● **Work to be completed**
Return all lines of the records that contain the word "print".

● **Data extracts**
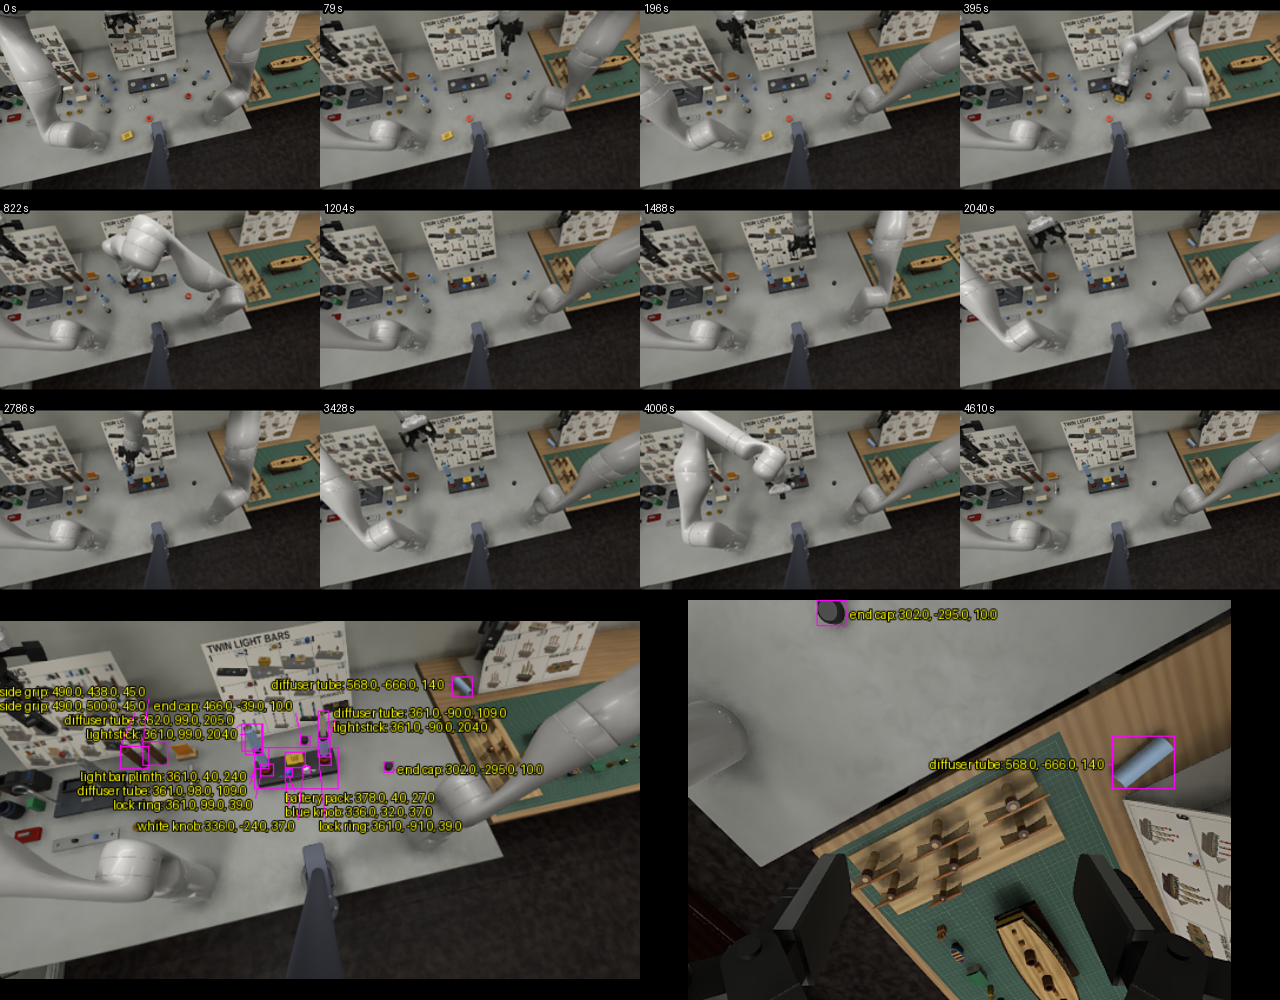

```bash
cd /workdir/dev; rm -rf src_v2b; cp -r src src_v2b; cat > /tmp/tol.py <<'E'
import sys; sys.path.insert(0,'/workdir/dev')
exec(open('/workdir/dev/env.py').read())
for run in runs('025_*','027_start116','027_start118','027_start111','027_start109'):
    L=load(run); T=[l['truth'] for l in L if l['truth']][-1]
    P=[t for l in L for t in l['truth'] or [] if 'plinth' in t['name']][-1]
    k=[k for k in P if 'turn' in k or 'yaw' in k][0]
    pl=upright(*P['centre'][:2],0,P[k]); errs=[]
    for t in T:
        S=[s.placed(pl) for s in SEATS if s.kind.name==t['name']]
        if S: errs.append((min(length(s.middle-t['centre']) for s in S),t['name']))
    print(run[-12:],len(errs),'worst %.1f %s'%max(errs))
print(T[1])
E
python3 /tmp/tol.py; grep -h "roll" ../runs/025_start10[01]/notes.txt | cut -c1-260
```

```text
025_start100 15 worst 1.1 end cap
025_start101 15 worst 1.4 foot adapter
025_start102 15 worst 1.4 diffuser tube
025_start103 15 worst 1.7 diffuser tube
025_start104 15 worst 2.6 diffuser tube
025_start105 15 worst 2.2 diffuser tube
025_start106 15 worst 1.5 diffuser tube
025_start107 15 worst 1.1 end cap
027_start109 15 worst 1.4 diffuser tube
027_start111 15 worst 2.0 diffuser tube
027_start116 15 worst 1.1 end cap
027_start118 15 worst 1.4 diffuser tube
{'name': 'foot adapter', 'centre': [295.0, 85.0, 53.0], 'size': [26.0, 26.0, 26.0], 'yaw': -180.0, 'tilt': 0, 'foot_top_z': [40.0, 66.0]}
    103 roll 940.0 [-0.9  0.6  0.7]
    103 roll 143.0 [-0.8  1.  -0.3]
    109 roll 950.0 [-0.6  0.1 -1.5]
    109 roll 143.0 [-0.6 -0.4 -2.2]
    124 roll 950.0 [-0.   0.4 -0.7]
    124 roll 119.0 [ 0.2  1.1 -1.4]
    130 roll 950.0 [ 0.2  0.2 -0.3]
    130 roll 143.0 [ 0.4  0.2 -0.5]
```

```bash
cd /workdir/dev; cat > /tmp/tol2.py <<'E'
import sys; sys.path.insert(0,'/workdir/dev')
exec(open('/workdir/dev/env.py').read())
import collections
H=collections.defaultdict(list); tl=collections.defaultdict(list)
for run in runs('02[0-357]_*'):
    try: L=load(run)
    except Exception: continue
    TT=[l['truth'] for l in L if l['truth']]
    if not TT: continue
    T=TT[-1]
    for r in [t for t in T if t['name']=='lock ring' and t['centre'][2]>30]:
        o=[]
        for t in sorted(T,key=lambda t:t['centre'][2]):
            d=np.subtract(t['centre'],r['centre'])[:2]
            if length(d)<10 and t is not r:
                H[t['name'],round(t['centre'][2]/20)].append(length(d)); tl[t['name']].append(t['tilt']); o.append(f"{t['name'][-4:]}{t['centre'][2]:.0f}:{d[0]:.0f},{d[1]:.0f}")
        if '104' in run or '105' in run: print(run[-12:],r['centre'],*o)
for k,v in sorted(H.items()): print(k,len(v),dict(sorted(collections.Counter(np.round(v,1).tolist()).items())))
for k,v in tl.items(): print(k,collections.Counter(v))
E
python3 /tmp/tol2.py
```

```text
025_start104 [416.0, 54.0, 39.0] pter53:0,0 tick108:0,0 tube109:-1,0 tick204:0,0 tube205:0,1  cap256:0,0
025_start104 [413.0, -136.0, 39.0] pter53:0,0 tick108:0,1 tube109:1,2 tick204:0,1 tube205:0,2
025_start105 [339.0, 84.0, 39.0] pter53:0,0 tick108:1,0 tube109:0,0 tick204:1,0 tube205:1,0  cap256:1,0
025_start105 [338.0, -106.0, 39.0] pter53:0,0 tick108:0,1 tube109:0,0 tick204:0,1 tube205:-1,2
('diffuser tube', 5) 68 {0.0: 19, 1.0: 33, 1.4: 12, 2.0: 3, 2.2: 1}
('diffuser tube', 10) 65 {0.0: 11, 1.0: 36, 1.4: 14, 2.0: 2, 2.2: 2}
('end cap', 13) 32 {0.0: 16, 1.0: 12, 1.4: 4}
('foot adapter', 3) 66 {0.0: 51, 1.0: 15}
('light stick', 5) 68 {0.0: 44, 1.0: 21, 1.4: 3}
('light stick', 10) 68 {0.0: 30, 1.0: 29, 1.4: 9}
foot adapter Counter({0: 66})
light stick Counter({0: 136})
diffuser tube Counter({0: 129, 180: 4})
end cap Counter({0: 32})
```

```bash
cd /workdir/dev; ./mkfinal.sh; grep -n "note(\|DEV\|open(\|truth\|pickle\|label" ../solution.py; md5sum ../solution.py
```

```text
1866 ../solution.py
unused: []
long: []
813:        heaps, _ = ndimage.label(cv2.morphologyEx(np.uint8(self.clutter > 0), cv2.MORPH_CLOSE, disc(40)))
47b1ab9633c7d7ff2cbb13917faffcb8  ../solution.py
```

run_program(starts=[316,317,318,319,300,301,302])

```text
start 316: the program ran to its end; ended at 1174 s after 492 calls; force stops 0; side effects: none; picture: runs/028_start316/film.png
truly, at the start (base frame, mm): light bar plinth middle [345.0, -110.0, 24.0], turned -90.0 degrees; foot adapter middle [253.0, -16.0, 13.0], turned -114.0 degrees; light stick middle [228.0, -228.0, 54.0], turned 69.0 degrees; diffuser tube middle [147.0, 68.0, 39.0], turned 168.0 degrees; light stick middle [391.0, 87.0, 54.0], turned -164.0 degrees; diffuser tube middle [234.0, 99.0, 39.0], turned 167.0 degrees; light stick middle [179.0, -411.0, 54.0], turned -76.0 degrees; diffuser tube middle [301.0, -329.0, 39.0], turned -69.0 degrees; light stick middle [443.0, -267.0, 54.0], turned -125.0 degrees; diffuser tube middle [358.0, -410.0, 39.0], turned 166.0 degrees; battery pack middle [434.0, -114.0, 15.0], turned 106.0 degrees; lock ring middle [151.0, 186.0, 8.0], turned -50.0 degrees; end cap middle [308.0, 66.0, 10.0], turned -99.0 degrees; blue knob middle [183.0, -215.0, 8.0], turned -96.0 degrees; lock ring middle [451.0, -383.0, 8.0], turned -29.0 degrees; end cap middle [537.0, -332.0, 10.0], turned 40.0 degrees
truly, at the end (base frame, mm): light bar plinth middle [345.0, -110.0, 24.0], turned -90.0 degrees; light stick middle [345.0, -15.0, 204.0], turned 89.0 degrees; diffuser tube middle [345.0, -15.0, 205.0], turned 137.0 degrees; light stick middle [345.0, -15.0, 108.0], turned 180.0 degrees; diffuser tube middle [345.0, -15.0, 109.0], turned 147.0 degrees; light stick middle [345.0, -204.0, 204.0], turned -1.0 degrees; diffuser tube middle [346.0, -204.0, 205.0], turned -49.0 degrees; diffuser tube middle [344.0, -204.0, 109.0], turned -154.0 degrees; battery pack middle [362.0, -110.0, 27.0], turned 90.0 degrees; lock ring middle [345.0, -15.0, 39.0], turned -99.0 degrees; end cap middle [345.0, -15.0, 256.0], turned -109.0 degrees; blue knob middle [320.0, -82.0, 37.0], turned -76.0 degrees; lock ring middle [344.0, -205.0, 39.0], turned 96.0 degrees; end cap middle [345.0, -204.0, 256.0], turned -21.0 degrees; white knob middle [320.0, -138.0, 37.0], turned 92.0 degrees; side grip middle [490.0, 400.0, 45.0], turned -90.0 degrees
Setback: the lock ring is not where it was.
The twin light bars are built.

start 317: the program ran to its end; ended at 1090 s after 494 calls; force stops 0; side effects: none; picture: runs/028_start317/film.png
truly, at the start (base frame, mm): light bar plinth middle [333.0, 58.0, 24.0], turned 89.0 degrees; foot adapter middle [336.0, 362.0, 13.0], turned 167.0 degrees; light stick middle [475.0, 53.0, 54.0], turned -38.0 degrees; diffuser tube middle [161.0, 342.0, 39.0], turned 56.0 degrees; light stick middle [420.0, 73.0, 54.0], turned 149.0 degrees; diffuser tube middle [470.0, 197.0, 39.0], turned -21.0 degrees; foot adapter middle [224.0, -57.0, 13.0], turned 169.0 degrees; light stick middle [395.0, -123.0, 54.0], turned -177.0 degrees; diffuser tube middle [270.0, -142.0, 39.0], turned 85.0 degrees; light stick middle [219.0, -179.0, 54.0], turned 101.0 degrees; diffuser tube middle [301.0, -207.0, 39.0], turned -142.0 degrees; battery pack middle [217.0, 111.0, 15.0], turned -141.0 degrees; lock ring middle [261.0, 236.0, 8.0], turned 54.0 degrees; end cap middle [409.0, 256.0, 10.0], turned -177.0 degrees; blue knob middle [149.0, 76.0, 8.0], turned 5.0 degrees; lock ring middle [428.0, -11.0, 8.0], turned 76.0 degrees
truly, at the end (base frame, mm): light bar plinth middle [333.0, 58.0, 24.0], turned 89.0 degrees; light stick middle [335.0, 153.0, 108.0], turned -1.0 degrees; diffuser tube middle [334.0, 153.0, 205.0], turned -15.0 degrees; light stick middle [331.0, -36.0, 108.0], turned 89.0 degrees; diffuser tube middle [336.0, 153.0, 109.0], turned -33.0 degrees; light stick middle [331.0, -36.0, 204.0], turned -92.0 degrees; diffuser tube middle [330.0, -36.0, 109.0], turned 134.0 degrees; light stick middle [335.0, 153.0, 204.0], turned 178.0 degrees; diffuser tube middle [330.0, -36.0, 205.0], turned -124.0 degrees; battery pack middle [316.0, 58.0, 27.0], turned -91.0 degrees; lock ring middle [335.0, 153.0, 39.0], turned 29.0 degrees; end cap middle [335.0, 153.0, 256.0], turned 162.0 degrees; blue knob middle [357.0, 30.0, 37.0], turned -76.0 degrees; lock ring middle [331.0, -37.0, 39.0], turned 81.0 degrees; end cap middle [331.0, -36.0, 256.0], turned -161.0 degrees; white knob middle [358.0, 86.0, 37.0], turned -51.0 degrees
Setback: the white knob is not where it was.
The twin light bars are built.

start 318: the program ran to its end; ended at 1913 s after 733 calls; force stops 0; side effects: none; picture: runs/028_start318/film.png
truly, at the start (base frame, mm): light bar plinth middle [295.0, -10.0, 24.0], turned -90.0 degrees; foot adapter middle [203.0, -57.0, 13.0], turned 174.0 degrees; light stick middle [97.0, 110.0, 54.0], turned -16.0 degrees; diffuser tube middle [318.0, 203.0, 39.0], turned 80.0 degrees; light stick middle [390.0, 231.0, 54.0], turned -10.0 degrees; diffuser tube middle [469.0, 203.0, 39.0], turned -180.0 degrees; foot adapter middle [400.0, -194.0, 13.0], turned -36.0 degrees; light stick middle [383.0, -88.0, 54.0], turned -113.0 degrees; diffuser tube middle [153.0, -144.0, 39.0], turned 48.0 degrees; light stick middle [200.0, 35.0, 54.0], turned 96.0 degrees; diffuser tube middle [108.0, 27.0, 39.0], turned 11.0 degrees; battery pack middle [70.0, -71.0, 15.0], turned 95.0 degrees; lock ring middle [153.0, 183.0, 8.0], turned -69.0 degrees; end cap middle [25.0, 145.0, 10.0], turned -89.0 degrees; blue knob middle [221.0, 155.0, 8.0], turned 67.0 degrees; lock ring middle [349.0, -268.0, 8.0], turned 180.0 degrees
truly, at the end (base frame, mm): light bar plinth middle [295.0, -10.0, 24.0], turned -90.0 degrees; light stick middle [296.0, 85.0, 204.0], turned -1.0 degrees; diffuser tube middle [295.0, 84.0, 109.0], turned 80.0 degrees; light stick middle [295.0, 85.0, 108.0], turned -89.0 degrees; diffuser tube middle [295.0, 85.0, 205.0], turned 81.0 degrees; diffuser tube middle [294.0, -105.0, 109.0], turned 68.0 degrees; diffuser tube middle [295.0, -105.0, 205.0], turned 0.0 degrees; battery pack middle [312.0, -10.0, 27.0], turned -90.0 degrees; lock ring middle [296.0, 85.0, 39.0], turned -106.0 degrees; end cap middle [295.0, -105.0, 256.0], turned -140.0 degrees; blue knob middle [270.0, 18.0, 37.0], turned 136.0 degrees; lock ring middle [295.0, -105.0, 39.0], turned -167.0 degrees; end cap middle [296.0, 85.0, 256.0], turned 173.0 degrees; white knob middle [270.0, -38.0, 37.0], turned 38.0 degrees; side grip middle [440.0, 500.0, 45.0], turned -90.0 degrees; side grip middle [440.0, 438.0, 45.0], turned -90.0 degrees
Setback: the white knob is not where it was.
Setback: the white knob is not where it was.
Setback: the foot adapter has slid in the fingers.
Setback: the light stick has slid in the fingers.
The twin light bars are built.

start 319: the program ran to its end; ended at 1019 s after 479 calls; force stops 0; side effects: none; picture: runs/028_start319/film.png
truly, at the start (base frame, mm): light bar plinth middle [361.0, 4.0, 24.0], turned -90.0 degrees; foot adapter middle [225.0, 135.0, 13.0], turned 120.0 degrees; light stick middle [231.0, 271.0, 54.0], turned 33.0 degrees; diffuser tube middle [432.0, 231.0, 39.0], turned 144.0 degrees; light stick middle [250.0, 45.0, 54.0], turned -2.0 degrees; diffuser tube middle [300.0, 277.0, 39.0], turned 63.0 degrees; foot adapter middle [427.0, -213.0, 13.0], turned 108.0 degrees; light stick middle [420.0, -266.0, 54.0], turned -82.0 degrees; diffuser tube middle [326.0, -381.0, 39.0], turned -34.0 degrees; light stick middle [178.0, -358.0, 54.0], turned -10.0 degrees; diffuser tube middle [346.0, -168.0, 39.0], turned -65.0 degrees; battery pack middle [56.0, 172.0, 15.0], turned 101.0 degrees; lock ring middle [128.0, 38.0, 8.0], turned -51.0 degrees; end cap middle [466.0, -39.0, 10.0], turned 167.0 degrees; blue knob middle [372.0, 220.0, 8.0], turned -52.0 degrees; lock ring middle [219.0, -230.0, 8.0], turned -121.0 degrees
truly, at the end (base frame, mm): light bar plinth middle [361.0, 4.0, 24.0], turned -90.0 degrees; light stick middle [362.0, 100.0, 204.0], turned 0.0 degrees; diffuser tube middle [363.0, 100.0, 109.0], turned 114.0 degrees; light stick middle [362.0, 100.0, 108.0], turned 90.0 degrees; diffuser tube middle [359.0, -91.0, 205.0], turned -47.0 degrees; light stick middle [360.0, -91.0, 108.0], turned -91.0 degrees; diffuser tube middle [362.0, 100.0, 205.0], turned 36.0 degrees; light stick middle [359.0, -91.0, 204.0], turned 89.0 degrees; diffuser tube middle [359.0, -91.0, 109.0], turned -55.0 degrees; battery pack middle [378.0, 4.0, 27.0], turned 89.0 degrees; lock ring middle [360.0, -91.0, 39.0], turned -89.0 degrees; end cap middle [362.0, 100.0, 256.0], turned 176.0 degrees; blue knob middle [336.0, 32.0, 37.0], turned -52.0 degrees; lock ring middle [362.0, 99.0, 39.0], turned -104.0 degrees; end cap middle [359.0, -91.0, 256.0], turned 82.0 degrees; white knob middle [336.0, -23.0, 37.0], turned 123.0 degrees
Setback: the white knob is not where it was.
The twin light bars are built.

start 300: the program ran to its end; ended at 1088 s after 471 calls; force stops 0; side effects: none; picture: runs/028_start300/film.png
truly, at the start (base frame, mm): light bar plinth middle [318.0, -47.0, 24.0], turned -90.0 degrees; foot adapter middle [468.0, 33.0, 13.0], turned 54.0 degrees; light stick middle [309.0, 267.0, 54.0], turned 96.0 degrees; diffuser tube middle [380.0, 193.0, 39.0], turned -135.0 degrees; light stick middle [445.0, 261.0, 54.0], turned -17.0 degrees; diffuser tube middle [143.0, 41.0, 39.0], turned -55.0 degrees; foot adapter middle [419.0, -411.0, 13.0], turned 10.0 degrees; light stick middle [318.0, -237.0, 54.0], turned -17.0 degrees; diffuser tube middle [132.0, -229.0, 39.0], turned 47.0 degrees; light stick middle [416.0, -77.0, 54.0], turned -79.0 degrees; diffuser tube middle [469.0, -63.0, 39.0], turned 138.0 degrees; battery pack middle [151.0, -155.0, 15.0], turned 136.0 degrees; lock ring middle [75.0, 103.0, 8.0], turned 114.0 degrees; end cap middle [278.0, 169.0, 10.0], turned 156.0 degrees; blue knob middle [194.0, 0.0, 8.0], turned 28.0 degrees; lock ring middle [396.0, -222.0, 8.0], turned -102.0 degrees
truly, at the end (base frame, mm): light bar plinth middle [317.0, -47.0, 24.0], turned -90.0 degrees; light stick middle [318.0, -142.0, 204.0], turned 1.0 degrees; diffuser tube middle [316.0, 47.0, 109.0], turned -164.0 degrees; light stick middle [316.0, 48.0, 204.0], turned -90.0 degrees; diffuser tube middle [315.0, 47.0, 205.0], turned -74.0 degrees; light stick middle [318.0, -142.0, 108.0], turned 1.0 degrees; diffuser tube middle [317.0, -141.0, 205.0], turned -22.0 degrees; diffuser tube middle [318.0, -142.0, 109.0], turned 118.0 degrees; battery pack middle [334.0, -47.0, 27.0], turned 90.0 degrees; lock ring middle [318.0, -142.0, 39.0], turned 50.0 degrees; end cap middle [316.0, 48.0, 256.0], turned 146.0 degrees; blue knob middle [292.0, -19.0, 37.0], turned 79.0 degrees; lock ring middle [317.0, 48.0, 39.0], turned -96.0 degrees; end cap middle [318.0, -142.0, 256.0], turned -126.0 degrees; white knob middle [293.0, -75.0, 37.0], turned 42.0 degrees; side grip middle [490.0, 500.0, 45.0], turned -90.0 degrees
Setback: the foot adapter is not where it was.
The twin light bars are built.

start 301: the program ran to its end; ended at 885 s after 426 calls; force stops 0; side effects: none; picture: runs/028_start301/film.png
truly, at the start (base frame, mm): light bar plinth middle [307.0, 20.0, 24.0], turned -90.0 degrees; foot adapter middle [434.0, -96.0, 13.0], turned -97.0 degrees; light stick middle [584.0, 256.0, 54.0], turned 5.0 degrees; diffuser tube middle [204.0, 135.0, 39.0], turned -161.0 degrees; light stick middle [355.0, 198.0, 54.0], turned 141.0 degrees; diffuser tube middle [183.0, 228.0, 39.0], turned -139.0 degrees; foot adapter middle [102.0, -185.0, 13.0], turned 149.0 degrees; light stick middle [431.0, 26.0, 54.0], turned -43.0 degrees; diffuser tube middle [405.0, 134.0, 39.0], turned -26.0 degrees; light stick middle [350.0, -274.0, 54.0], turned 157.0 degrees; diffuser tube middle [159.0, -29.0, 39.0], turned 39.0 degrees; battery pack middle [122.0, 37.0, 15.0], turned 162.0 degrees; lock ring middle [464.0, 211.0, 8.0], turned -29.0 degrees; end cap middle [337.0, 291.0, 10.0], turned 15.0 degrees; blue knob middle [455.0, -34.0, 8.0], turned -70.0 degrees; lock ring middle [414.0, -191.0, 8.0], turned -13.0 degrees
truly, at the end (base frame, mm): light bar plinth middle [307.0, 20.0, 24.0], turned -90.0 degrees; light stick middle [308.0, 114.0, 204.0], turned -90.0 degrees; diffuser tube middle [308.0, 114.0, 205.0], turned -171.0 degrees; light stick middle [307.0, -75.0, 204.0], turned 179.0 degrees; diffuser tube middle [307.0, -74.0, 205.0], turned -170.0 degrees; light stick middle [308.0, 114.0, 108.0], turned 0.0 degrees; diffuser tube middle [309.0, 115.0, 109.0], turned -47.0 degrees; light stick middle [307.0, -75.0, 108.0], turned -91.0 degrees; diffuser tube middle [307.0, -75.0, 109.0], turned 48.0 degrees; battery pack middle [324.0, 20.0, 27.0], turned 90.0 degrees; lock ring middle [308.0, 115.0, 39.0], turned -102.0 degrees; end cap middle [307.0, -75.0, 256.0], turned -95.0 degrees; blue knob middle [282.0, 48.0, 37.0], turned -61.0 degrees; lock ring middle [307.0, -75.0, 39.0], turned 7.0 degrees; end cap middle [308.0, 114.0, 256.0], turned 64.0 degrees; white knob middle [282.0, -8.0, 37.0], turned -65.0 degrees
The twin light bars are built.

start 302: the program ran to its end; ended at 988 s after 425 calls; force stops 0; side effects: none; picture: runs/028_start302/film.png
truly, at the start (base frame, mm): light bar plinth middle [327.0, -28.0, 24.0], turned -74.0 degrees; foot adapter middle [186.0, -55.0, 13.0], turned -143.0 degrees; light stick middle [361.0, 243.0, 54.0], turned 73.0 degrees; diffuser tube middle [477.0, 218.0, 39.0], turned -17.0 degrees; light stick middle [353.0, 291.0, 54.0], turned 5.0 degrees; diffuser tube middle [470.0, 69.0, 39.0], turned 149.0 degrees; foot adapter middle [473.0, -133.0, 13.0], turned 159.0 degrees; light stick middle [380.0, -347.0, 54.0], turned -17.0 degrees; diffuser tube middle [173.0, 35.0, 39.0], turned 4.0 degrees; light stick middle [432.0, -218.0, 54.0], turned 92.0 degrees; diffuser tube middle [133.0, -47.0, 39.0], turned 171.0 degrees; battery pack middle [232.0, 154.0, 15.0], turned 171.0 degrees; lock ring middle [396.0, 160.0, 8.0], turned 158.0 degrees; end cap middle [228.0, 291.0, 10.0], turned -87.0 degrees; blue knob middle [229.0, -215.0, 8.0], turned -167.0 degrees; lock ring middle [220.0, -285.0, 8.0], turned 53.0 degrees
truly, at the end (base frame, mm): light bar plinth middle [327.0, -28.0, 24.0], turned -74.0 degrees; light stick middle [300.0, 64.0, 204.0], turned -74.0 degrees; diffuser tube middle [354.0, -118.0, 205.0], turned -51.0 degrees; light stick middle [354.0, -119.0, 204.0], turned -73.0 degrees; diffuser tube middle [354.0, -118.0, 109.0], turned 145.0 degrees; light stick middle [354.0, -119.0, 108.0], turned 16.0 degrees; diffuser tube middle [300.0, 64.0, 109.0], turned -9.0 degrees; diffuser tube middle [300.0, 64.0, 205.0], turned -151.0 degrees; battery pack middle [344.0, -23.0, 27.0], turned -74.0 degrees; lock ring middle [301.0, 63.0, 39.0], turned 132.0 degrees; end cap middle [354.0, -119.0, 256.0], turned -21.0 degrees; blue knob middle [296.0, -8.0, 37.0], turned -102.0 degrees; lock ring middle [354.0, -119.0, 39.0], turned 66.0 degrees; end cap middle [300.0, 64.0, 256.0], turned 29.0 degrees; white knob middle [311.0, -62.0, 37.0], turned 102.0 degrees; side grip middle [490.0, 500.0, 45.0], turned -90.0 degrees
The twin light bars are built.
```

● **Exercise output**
    print(run[-12:],len(errs),'worst %.1f %s'%max(errs))
print(T[1])
        if '104' in run or '105' in run: print(run[-12:],r['centre'],*o)
for k,v in sorted(H.items()): print(k,len(v),dict(sorted(collections.Counter(np.round(v,1).tolist()).items())))
for k,v in tl.items(): print(k,collections.Counter(v))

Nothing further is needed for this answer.